He had not blazed a distinguished trail there, being known as much for a dark blue velvet suit that he owned as for his merchant banking skills.

Fraser spent evenings at the New Casanova Club, a casino off Grosvenor Square, and was inclined to gamble to the limits of his means.

He had gone to Hong Kong in 1970 as an analyst with Vickers.

He was struck by the vitality of the colony compared with Britain at that time and felt an immediate affinity with the money making culture and with the Chinese love of gambling.

In 1977 he came back to London with Sun Hung Kai.

His job was to buy shares and bonds in the London market for Sun Hung Kai’s customers.

Fraser did well, partly because many of them wanted to trade gold and London was the centre of the world market.

Frasers contacts in Hong Kong would come in useful later when selling Japanese shares.

In 1984, Baring Brothers agreed to buy out Henderson Crosthwaite,(Far East) in which Fraser was a partner.

Baring Brothers would hold 75% of shares in the new broking firm called Baring Far East Securities Ltd whilst Henderson Croswaite,(Far East) would get 25%.

The quarter share in the new firm was divided among the partners. Fraser’s share was 10%.

The initial deal was for 7 years which would provide a good reward for all involved if projected operating profits were achieved.

 

Barings Bank management incompetent at every level

 

 

 

At the beginning of 1992, Baring Securities decided to set up a futures operation in Singapore to take advantage of the rapidly growing success of SIMEX (Singapore International Monetary Exchange).

Nick Leeson seemed to be the right person to head up the operation and, in April 1992, Nick and Lisa Leeson moved to Singapore.

Leeson was appointed general manager of Baring Futures (Singapore) and was responsible for organizing the settlements and accounting departments and acting as head of the SIMEX trading operations.

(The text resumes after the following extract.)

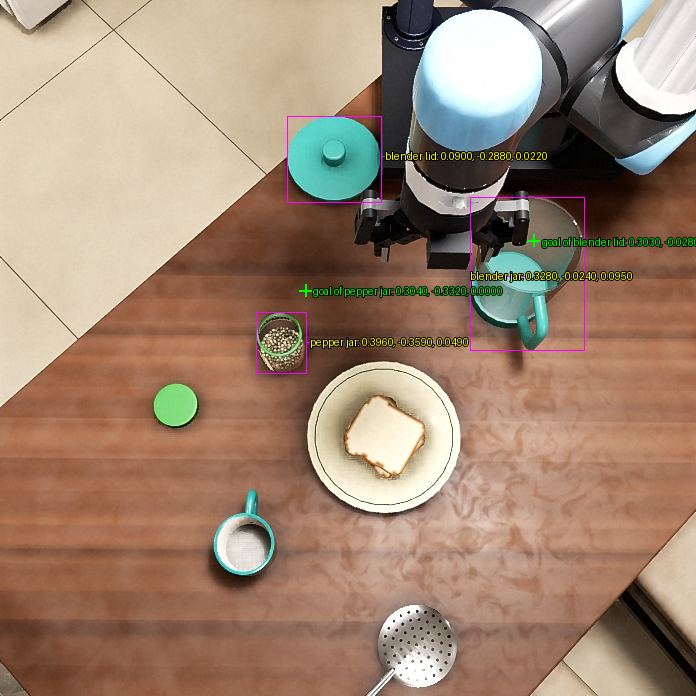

The true extent of Barings’ problems was not to be fully appreciated until February 1995. But even in 1992 there was a warning signal of potential problems ahead.

Before he took up the posting to Singapore, Leeson had applied to the Securities and Futures Authority (SFA ) for a Certificate in Corporate Governance London trading licence.

Despite his success with the settlements part of broking activities (often referred to as the ‘back office’), Leeson was keen to be involved in the more glamorous side of broking, that is dealing in futures and options (referred to as the ‘front office’).

In broking circles, those who worked in the back office were almost regarded as second-class citizens compared to the front office.

In the front office there was greater opportunity to earn sizeable bonuses, which came to be a feature of city financial institutions during the 1980s.

Leeson would not be able to actively trade securities unless he was licensed by the SFA. Baring Securities therefore submitted Leeson’s application to the SFA.

Leeson answered ‘no’ to a question whether he had any County Court judgements outstanding against him.

Following a routine check by the SFA, it was found that Leeson indeed did have an outstanding judgement.

In fact, in May 1992 Watford County Court, on behalf of National Westminster Bank, made a judgement of £2,426 against him.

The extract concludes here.